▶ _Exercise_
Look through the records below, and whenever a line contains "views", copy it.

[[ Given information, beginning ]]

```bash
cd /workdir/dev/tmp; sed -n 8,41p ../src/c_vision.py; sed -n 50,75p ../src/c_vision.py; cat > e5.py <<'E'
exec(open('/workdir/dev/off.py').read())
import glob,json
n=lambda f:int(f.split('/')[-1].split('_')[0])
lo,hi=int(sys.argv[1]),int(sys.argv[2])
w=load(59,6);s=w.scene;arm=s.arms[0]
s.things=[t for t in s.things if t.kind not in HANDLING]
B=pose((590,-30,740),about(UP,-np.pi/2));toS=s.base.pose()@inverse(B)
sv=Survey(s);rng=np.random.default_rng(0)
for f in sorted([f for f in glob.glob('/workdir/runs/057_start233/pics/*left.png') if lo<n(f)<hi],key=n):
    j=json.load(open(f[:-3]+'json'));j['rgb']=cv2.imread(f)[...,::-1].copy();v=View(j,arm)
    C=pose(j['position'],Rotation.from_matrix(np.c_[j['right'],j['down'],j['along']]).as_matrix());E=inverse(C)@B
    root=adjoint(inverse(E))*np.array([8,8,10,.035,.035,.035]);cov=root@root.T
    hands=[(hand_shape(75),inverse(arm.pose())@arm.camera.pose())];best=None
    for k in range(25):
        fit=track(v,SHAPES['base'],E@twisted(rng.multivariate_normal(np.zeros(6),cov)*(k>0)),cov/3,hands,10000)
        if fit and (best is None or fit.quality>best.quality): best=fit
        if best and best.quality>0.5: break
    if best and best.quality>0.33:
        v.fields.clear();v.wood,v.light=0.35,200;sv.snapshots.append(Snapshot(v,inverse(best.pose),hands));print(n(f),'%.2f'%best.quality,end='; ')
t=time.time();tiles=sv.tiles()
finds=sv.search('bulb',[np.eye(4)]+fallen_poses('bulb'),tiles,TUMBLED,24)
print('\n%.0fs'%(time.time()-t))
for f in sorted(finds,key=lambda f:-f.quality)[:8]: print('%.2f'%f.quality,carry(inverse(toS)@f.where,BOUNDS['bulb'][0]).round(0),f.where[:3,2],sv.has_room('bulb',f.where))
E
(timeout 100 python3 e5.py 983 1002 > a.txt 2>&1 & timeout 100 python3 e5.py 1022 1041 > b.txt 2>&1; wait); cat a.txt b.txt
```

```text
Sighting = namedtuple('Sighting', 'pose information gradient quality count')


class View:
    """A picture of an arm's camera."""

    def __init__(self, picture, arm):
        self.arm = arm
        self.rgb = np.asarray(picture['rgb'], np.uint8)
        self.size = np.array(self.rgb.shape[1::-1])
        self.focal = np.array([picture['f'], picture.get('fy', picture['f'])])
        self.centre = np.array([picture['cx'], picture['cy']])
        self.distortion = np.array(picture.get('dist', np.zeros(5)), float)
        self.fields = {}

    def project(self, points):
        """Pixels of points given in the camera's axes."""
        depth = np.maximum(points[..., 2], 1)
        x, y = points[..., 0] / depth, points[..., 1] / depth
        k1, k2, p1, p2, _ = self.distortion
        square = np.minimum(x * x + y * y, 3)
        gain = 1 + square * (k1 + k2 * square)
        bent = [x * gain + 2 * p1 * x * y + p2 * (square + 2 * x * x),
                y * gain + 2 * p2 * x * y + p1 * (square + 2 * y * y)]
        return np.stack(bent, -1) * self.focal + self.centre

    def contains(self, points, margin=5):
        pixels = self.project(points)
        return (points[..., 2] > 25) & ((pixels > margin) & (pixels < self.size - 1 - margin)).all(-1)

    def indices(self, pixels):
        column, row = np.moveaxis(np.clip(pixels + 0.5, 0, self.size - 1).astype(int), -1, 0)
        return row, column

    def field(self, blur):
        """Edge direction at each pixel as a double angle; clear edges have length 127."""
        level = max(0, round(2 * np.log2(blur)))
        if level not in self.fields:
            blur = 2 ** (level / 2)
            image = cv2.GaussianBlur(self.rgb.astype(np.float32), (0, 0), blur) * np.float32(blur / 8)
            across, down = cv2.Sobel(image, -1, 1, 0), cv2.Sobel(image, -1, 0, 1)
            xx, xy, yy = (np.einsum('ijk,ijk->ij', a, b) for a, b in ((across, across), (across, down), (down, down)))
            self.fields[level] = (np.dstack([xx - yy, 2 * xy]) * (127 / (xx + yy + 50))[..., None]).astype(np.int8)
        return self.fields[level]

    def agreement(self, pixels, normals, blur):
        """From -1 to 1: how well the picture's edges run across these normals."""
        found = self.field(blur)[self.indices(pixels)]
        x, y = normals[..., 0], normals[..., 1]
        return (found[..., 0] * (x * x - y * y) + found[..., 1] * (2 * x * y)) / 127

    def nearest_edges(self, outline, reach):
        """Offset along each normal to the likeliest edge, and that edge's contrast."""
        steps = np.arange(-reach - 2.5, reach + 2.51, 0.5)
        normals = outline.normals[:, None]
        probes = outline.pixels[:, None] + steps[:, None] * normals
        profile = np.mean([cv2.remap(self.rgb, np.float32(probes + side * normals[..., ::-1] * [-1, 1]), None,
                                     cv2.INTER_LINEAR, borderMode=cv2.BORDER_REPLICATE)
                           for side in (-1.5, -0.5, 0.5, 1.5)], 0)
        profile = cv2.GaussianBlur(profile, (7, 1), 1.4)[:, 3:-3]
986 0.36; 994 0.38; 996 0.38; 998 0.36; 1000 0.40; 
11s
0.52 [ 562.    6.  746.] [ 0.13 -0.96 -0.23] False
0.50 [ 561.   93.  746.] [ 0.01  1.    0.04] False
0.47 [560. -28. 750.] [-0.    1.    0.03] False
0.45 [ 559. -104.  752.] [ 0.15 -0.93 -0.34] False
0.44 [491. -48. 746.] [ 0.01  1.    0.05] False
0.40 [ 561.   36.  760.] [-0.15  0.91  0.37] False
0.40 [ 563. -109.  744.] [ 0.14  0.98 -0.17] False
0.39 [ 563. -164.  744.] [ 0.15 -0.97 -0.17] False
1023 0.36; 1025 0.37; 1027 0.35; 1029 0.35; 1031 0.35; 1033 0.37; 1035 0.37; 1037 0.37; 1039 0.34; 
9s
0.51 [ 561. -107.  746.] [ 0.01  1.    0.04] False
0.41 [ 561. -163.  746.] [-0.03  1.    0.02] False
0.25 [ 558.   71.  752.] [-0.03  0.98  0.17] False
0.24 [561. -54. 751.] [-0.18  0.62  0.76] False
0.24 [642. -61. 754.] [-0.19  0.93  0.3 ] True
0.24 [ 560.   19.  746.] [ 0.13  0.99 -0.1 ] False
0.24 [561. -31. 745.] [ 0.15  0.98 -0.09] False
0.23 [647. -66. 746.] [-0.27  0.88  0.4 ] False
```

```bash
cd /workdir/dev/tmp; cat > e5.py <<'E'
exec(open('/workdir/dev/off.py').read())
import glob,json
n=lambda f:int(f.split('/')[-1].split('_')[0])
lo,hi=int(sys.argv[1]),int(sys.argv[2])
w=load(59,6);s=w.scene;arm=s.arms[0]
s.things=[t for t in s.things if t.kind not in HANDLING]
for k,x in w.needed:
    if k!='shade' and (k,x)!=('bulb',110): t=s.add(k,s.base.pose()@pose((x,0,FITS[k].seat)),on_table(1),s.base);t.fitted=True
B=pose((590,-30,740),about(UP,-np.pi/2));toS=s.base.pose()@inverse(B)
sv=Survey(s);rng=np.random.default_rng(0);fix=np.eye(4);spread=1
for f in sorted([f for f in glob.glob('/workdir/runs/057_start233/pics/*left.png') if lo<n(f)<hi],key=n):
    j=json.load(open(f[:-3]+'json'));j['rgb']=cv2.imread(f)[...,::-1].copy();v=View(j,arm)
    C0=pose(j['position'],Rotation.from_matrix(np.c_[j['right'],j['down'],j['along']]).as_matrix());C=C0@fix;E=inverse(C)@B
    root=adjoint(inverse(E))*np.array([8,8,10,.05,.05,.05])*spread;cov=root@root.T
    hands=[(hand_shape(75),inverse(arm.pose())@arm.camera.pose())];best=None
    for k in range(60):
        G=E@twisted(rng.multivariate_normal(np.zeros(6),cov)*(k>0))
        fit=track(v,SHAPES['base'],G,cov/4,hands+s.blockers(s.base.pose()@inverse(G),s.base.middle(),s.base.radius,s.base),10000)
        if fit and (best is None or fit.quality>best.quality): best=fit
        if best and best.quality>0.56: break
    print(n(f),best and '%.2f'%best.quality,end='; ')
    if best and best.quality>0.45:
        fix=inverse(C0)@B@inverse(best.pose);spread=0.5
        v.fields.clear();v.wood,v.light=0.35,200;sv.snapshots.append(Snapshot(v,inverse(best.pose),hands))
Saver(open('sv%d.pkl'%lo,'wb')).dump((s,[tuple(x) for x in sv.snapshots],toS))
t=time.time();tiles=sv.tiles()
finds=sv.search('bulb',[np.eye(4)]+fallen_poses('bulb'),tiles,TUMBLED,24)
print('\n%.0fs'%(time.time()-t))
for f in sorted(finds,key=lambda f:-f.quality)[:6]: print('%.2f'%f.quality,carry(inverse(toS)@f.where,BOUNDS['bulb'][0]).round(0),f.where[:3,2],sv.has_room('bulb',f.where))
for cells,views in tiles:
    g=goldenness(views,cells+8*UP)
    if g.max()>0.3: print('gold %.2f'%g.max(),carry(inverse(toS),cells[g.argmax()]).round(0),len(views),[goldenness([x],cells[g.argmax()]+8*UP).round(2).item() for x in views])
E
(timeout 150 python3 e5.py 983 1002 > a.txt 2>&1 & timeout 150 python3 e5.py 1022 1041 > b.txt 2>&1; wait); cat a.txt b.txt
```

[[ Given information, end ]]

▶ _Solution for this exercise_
for cells,views in tiles:
    g=goldenness(views,cells+8*UP)
    if g.max()>0.3: print('gold %.2f'%g.max(),carry(inverse(toS),cells[g.argmax()]).round(0),len(views),[goldenness([x],cells[g.argmax()]+8*UP).round(2).item() for x in views])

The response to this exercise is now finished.